Marketing Channels

CASE: Electrical Bicycle

You are the marketing manager at Batavus Bicycle factory. 

Batavus BV is a Dutch bicycle manufacturer. Batavus Intercycle Corporation was the leading manufacturer of bicycles and mopeds in the Netherlands during the 1970s. During its most productive years, the company’s 350,000 sq ft (33,000 m2). Heerenveen plant employed 700 to produce 70,000 Batavus mopeds and 250,000 bicycles a year. During this time, Batavus was exporting 55 percent of its production with the remainder going to the Netherlands.

Innovations
The company won the Good Industrial Design award for its Safety HandlebarQuick Service chain guardSafety Stander en Ergo System innovations.

The Batavus engineers developed two new e-bikes and top management asks you to take care of the communication, distribution and service strategy of them.
Competitors introduced similar bikes last year and are selling them successfully at the same price.

Removable battery

User can take the battery out of the bike and recharge at home. 

Competition sells this bike-type at €1499 and your bike will have the same price.

Targetgroup: city dwellers who do not have a bicycle shed.

Fixed battery

To reduce price and to improve a more reliable connection the battery is fixed build-in. A wall socket must be nearby for charging.

Competition sells this bike-type at €799 and your bike will have the same price.

Targetgroup: villagers who have a bicycle shed.

  1. Is it advisable to sell both bikes through the same distribution outlets, like: bicycle stores, hardware stores, online webshops?
  2. Does the customer expect the service to be exactly the same for both models?
  3. Do you recommend promoting both models in the same magazines and websites side by side?

Which choices do you make and which arguments support your choices?

To reach a target market, the marketer uses three kinds of marketing channels. 

  1. Communication Channels
  2. Distribution Channels
  3. Service Channels

Let’s have a look on each of them:

Communication Channels

Communication channels deliver and receive messages from target buyers and include newspapers, magazines, radio, television, mail, telephone, smart phone, billboards, posters, and the Internet. Firms also communicate through the look of their retail stores and Web sites and other media, adding dialogue channels such as e-mail, blogs, text messages, and URLs to familiar monologue channels such as ads.
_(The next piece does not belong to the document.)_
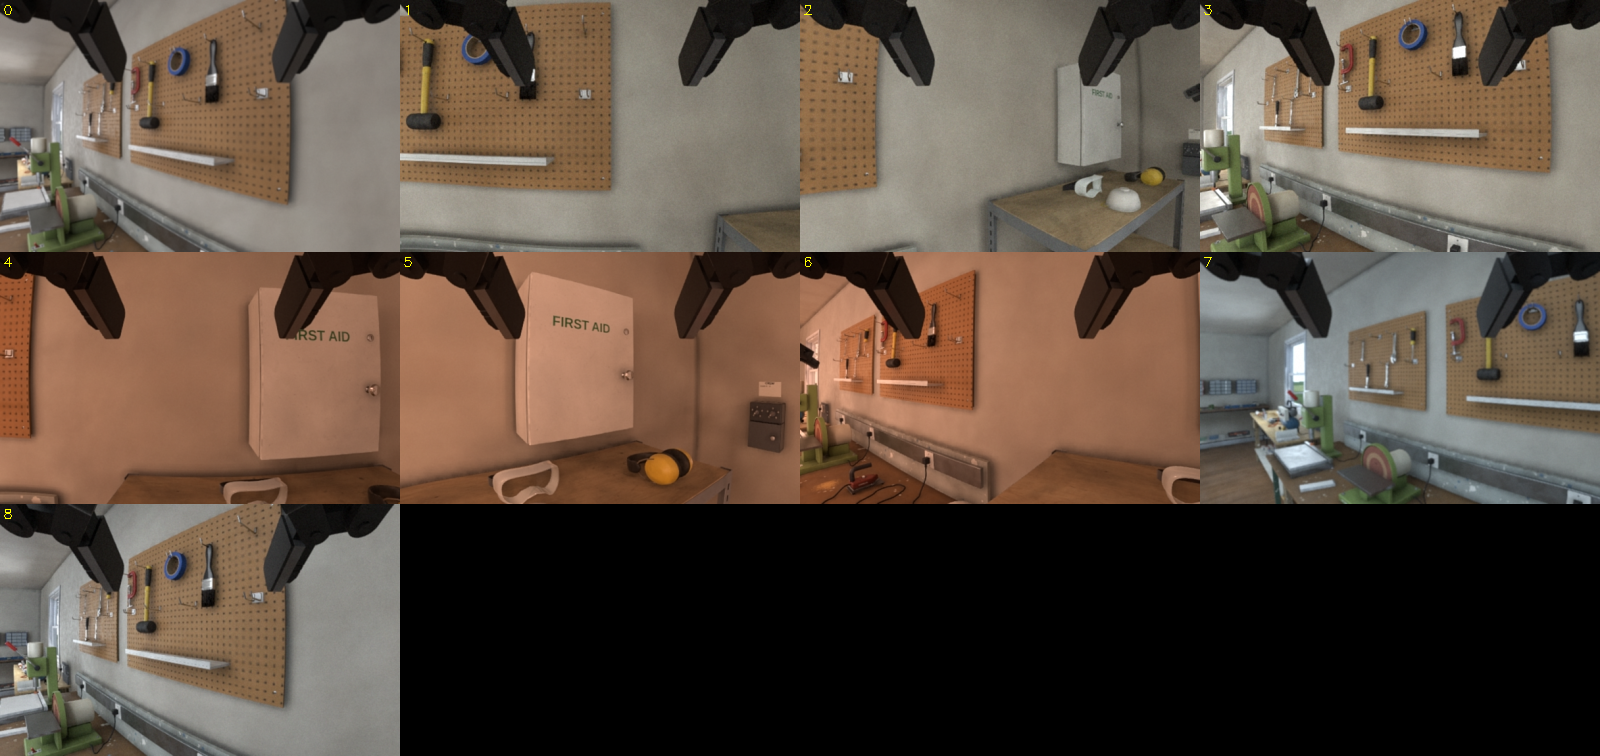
To get the most out of your communication investments, always make sure to use those communication channels where the target audience expects to find it.

Distribution Channels

Distribution channels help display, sell, or deliver the physical product or service(s) to the buyer or user. These channels may be direct via the Internet, mail, or mobile phone or telephone or indirect with distributors, wholesalers, retailers, and agents as intermediaries.

Each link in the distribution chain has a function. What happens if you remove a link from the chain? Which tasks are then no longer fulfilled?

  • What is the added value of a wholesale?
  • What is the added value of a retailer?

Service Channels

To carry out transactions with potential buyers, the marketer also uses service channels that include warehouses, transportation companies, banks, and insurance companies. Marketers clearly face a design challenge in choosing the best mix of communication, distribution, and service channels.

Resume: Marketing Channels

With the criteria found in the STP=stage (Segmentation, Targeting and Position) your next task is to select matching and value added channels for the Communication, Distribution and Service channels.